The overall plan is a pipeline to the coast feeding into an LNG facility nearby-or integrated with-the ExxonMobil Corp.-led group's Papua New Guinea-LNG plant at Caution Bay near Port Moresby.

The upstream central processing facility will be built close to the Purari River west of the Herd Base, which serves Elk-Antelope field operations.

There will be about 75 km of onshore pipeline corridor descending from the Eastern Highlands processing plant south to the Purari River delta area to west of Kerema and then 265 km of offshore pipeline corridor roughly following the coastline to Caution Bay. There will be two separate lines: one for gas and one for condensate.

ETP launches supplemental open season for Bakken line

Dakota Access LLC and Energy Transfer Crude Oil Co. LLC (ETCO), units of Energy Transfer Partners LP (ETP), have launched a binding supplemental open season to solicit shipper commitments for transportation service for Bakken-Three Forks production to reach multiple markets through their respective pipeline systems.

Dakota Access and ETCO, the entities responsible for developing, owning, and operating the Bakken pipeline, each anticipate that incremental transport capacity for Bakken-Three Forks production will be determined based on committed subscriptions made by shippers during the supplemental open season, which commenced on Mar. 29.

The supplemental open season includes local tariff service on the Dakota Access pipeline from Bakken-Three Forks to Patoka, Ill.

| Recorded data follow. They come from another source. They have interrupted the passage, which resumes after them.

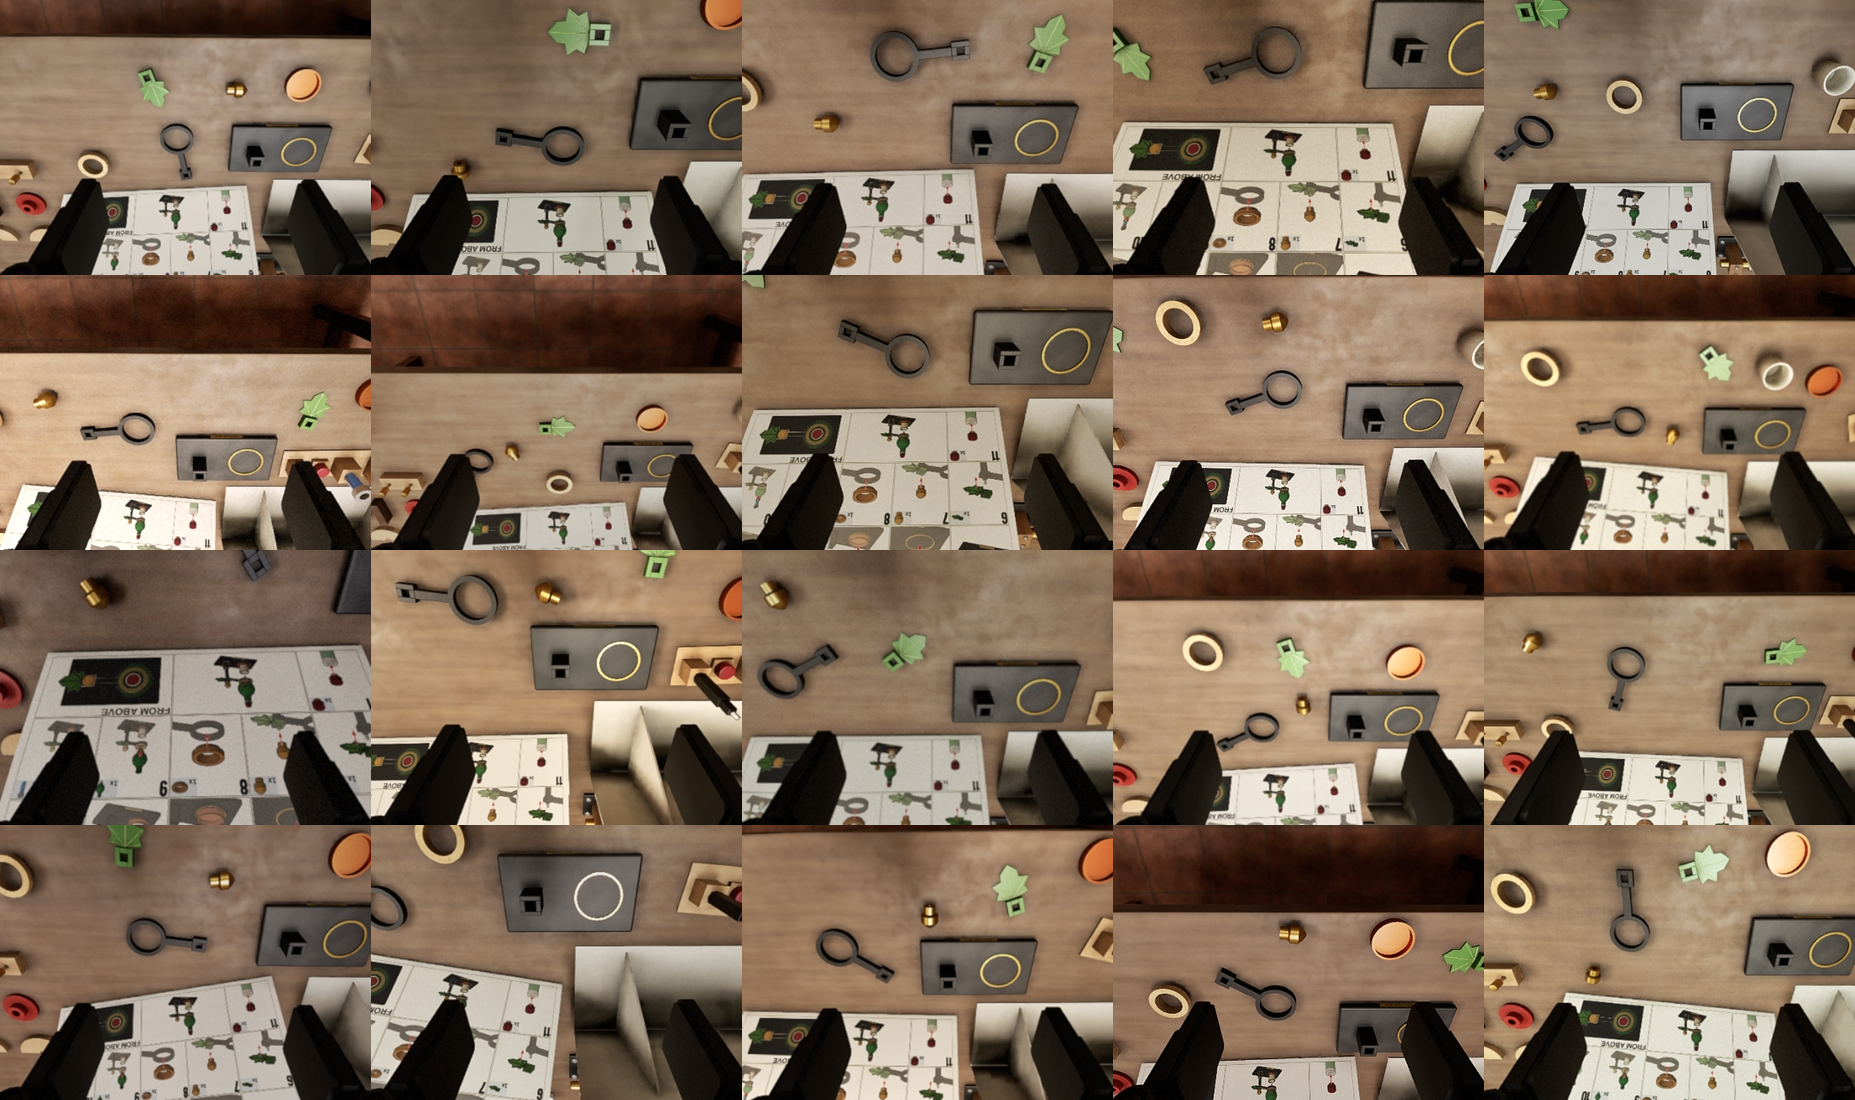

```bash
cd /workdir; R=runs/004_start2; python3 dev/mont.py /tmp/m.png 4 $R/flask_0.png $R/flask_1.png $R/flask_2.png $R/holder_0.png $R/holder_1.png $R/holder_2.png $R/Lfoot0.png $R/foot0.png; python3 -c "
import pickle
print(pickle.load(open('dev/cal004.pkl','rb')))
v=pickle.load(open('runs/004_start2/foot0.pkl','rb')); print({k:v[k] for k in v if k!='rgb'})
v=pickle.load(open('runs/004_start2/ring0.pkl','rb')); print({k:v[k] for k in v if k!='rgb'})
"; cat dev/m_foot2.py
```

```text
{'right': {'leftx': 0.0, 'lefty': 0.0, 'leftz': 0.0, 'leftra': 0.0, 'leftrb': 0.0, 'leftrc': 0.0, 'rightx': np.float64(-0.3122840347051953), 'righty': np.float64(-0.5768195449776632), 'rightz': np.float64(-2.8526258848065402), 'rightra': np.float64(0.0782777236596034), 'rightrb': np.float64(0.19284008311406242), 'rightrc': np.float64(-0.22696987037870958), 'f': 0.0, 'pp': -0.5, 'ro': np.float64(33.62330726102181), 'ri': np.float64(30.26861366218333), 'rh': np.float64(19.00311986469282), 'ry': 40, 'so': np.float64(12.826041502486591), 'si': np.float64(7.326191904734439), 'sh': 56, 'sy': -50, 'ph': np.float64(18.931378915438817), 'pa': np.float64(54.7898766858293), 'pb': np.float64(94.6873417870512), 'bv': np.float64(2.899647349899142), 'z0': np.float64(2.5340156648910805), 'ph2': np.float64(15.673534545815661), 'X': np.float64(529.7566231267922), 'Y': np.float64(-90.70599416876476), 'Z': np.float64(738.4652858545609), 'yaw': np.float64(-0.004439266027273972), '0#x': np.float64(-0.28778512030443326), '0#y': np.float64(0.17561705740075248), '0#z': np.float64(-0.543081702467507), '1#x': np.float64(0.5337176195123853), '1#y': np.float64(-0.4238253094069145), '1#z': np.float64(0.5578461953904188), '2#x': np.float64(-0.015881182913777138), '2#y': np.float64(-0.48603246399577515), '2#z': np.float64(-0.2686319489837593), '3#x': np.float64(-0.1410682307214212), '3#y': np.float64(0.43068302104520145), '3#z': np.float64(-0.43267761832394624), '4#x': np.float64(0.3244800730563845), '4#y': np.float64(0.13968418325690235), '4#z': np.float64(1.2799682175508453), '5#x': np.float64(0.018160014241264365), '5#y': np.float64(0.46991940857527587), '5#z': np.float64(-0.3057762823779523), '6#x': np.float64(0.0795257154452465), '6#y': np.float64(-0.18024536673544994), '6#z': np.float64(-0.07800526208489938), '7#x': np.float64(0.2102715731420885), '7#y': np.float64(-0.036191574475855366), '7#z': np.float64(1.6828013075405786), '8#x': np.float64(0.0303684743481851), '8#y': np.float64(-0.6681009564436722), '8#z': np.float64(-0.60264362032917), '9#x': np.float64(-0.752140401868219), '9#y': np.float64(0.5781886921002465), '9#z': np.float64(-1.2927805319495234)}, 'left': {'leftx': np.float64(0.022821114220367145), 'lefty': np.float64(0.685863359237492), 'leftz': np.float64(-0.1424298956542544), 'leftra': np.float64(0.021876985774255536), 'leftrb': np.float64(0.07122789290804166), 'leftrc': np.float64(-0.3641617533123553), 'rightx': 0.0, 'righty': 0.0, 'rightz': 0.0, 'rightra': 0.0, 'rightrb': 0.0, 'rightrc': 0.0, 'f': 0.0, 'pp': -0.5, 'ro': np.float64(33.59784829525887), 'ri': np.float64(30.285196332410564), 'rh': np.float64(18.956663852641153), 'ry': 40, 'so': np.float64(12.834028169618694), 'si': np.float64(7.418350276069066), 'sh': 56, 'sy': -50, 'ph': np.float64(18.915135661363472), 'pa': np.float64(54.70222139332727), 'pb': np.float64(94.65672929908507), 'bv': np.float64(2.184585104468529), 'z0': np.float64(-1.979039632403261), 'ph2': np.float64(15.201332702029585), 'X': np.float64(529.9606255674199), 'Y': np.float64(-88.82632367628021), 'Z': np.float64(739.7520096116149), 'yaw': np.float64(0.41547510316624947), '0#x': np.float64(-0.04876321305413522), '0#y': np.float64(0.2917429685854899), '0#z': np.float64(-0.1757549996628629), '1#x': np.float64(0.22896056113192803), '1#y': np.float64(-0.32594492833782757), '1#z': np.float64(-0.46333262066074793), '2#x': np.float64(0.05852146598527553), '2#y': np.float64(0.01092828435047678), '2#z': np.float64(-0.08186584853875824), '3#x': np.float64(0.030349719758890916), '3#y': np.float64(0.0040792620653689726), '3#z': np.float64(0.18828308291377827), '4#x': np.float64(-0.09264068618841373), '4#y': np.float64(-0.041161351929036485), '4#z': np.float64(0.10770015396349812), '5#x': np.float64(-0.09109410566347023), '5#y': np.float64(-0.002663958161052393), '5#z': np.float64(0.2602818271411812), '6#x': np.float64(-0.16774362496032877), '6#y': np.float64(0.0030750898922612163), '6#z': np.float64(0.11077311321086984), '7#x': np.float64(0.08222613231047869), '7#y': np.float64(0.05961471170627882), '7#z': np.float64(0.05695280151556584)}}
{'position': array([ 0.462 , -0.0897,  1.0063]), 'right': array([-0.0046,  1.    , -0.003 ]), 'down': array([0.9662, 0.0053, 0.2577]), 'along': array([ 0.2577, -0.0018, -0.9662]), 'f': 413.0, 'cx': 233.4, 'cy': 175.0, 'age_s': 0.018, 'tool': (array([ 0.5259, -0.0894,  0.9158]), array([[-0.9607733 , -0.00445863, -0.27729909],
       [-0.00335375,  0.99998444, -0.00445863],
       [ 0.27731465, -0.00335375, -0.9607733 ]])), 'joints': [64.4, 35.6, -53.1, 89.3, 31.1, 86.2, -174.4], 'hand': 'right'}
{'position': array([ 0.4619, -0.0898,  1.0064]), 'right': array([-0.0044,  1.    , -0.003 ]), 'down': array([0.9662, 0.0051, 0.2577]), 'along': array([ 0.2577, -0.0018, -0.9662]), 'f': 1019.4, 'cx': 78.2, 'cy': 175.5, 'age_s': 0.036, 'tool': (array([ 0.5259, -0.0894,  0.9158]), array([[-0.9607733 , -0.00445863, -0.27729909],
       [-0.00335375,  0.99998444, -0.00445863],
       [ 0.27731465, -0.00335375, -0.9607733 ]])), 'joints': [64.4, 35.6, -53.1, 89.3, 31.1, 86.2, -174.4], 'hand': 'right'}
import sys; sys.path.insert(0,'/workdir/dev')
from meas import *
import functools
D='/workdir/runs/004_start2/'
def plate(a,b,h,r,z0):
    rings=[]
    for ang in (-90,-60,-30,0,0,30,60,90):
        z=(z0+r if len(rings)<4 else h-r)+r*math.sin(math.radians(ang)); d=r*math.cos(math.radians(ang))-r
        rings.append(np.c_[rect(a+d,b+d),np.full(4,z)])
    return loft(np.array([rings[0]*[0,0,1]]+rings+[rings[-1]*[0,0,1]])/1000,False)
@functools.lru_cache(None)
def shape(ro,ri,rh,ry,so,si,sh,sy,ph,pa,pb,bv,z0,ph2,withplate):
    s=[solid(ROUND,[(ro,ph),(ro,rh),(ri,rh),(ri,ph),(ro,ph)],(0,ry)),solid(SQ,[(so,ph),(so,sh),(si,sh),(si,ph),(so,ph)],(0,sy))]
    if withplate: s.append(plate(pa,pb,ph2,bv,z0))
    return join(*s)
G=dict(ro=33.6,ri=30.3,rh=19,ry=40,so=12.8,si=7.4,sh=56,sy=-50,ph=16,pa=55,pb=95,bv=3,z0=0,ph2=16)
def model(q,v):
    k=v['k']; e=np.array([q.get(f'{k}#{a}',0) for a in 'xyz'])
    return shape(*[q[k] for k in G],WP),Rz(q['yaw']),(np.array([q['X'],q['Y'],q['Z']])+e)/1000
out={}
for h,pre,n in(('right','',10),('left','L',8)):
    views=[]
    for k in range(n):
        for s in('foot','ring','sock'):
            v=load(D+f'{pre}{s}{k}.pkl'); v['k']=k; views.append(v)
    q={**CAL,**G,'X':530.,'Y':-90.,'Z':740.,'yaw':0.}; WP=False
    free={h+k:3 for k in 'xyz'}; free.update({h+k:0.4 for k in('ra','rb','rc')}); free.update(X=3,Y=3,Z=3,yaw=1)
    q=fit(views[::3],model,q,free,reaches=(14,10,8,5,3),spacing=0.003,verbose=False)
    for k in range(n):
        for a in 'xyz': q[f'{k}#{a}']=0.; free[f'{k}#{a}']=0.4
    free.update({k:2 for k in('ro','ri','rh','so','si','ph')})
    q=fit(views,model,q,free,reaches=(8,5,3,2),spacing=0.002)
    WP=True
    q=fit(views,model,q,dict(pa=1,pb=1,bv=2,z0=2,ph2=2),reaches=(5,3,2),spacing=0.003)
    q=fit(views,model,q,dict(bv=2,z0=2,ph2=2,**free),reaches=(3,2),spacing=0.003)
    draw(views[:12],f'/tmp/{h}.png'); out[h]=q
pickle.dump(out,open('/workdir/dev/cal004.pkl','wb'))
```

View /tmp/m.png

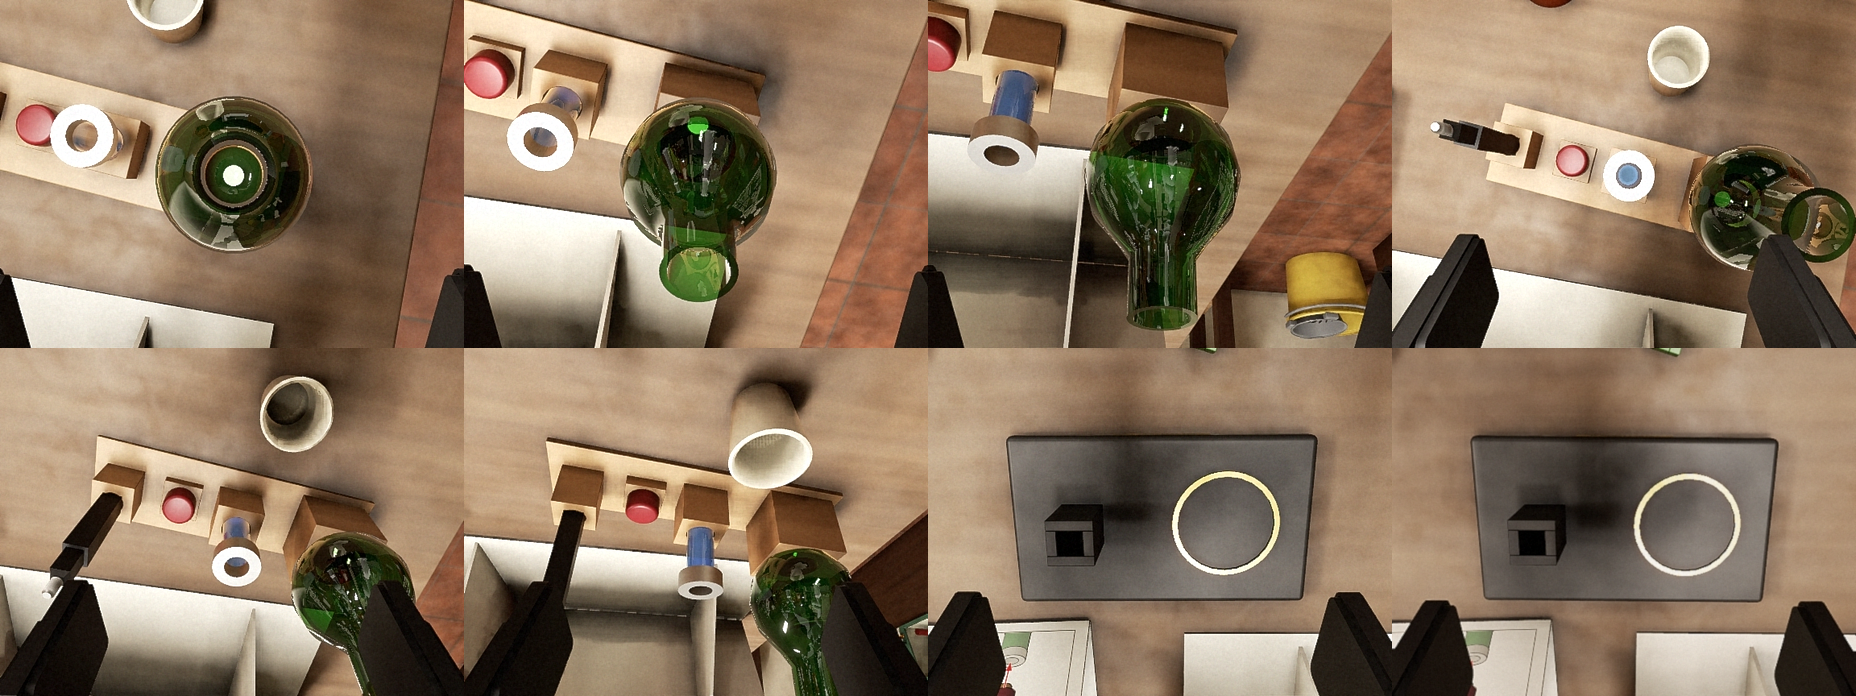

It also provides interested parties with the opportunity for joint tariff service from Bakken-Three Forks to Nederland, Tex., through a commitment to both the Dakota Access and ETCO pipeline systems.

ETP early in February received from the US Army Corps of Engineers the final easement necessary to complete the Dakota Access project (OGJ Online, Feb. 9, 2017).